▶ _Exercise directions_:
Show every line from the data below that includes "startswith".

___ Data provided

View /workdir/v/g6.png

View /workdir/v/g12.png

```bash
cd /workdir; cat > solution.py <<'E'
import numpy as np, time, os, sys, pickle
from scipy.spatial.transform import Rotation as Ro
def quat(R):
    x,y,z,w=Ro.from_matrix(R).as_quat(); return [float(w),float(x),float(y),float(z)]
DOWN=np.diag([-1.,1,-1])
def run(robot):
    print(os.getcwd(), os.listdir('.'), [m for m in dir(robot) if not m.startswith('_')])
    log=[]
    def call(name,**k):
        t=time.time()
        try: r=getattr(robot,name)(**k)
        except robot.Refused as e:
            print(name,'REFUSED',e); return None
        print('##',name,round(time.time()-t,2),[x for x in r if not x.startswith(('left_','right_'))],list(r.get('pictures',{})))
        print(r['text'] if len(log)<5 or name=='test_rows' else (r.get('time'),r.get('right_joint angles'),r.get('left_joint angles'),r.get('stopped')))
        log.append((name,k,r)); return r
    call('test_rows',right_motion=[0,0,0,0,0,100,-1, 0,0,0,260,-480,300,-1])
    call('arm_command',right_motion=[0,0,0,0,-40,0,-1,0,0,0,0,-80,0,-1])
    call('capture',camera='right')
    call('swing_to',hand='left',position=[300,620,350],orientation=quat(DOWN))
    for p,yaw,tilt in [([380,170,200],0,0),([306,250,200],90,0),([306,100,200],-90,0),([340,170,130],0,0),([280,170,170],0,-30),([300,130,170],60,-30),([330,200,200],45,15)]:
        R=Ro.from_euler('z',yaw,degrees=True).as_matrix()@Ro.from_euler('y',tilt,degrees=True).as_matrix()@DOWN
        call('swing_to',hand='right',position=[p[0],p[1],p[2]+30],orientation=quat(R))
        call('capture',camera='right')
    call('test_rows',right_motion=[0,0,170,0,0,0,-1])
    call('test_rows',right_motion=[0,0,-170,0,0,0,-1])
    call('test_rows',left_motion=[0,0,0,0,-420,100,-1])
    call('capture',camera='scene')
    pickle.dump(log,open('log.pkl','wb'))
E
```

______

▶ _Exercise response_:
    print(os.getcwd(), os.listdir('.'), [m for m in dir(robot) if not m.startswith('_')])
        print('##',name,round(time.time()-t,2),[x for x in r if not x.startswith(('left_','right_'))],list(r.get('pictures',{})))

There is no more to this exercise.